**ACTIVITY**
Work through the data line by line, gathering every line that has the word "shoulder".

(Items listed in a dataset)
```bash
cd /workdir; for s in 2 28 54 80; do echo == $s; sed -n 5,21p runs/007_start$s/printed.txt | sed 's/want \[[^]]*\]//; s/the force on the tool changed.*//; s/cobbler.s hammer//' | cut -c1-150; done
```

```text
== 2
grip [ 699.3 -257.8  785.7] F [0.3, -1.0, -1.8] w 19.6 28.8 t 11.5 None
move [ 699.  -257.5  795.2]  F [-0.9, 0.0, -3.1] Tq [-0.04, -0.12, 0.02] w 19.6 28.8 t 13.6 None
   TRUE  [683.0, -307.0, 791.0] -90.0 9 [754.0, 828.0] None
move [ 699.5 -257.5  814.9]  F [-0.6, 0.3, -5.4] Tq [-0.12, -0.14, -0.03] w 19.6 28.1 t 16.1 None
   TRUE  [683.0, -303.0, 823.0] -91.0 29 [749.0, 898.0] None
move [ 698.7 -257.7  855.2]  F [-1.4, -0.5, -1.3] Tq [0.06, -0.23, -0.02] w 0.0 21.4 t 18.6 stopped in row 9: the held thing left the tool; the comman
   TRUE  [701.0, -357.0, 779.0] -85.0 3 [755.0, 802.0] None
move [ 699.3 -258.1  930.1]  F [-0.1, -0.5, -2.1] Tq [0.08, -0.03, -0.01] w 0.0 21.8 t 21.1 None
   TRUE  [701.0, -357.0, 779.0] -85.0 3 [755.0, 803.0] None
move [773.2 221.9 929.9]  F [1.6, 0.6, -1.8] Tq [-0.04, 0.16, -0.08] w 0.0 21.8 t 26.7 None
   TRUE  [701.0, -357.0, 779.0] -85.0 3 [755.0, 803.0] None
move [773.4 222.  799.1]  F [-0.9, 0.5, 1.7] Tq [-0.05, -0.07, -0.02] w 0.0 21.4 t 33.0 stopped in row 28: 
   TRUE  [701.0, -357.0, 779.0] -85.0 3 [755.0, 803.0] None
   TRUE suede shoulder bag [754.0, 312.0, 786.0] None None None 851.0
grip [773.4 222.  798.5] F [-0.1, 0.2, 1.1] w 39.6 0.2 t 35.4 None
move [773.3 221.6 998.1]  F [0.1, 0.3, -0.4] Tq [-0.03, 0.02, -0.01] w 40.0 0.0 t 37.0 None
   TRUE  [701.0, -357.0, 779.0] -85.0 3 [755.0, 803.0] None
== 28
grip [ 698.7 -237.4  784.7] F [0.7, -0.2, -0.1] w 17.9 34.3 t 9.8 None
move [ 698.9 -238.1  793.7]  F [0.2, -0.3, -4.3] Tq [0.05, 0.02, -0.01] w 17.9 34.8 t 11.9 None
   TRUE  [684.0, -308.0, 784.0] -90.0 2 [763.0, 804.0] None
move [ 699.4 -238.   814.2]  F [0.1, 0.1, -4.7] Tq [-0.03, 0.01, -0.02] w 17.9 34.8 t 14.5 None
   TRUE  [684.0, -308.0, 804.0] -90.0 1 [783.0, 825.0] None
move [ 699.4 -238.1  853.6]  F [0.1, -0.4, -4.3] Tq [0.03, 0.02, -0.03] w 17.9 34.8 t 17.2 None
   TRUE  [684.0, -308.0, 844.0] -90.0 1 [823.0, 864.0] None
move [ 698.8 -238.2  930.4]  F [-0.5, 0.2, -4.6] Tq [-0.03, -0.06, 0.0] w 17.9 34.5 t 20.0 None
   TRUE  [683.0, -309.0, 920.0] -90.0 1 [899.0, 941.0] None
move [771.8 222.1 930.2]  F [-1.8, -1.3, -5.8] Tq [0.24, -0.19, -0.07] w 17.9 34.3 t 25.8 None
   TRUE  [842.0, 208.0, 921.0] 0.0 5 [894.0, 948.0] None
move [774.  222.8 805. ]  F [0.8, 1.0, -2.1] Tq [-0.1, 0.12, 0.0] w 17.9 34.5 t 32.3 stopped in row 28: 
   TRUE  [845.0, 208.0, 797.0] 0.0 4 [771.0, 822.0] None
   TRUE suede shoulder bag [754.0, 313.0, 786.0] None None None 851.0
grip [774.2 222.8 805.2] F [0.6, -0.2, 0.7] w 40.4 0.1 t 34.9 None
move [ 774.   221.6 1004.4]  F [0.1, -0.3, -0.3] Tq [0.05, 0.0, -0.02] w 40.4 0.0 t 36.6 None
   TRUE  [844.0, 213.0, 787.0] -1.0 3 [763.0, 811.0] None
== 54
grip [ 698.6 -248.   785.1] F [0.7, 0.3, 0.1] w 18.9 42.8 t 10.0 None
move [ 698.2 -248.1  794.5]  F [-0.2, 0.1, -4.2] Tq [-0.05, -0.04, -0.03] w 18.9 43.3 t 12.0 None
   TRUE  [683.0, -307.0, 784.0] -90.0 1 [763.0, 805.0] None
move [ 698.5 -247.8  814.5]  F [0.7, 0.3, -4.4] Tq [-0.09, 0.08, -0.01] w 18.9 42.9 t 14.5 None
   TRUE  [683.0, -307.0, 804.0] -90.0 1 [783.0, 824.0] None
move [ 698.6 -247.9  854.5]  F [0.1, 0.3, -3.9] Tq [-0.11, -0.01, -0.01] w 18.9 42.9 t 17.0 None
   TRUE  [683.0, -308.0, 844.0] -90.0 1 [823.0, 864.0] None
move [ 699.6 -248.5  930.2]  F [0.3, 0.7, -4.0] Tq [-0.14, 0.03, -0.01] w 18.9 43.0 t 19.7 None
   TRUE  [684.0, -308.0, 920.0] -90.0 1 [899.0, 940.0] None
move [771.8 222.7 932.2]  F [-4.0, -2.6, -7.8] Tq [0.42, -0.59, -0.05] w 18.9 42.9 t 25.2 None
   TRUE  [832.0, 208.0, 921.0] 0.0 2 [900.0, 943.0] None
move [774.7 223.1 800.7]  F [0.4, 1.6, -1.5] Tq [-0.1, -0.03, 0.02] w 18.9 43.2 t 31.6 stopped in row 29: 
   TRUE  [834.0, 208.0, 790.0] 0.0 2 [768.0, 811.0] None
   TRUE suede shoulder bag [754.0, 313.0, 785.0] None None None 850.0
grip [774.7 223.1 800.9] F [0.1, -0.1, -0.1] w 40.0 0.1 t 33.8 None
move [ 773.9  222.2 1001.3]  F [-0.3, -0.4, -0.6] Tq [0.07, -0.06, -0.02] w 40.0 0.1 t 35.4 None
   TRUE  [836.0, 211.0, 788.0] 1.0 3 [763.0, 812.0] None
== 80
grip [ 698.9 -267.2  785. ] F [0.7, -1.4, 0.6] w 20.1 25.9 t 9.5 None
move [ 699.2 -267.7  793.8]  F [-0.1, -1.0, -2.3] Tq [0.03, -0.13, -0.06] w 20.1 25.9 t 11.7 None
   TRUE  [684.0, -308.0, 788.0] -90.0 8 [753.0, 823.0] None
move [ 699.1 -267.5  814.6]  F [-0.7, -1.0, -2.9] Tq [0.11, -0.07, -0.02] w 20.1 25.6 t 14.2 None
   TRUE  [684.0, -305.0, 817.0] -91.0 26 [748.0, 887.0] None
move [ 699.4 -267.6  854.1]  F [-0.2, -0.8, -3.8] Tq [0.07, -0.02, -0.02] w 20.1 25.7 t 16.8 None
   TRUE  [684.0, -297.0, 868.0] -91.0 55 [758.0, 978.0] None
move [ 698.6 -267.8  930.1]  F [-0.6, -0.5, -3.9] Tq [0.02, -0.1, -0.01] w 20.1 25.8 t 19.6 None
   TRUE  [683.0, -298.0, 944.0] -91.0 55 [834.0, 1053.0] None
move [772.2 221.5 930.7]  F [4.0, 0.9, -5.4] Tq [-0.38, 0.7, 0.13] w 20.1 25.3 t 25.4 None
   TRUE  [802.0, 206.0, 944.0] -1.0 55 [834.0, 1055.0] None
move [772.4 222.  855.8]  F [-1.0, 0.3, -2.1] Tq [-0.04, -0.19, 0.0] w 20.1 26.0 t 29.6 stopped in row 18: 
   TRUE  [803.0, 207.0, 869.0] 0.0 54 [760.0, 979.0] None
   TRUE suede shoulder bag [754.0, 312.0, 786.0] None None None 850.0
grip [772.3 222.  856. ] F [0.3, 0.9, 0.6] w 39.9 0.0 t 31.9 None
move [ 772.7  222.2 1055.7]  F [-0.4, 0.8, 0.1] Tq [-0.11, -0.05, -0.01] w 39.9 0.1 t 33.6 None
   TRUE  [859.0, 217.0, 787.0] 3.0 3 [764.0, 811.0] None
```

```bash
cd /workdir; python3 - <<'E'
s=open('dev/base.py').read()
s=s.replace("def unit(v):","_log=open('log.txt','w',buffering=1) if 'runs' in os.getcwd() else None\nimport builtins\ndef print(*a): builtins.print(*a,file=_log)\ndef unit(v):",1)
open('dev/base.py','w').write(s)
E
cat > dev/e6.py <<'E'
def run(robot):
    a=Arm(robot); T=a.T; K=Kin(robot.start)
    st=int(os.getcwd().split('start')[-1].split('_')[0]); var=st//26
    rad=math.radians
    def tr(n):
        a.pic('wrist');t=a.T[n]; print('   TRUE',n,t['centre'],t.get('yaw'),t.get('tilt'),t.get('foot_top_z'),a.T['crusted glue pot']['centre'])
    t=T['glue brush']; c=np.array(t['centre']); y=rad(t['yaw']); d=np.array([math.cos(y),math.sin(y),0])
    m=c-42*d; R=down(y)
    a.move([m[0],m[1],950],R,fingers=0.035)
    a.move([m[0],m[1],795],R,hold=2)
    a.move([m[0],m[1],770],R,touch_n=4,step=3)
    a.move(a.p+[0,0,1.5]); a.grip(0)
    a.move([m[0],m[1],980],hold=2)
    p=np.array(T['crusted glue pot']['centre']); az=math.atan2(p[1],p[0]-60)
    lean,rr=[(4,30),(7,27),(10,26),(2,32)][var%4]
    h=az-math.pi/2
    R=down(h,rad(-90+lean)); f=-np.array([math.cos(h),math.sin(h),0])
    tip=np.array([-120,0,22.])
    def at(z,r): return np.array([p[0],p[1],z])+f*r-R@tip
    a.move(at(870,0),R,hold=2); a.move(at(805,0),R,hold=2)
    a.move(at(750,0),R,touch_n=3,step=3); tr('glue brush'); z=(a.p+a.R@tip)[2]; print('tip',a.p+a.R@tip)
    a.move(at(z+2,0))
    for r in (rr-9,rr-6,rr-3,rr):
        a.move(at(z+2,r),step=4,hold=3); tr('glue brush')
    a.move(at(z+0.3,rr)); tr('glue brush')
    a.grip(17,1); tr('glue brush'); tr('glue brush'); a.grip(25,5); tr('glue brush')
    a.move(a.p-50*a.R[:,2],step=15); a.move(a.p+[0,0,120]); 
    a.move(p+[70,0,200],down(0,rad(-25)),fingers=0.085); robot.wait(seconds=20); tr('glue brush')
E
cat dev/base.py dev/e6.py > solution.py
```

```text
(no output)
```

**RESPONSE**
   TRUE suede shoulder bag [754.0, 312.0, 786.0] None None None 851.0
   TRUE suede shoulder bag [754.0, 313.0, 786.0] None None None 851.0
   TRUE suede shoulder bag [754.0, 313.0, 785.0] None None None 850.0
   TRUE suede shoulder bag [754.0, 312.0, 786.0] None None None 850.0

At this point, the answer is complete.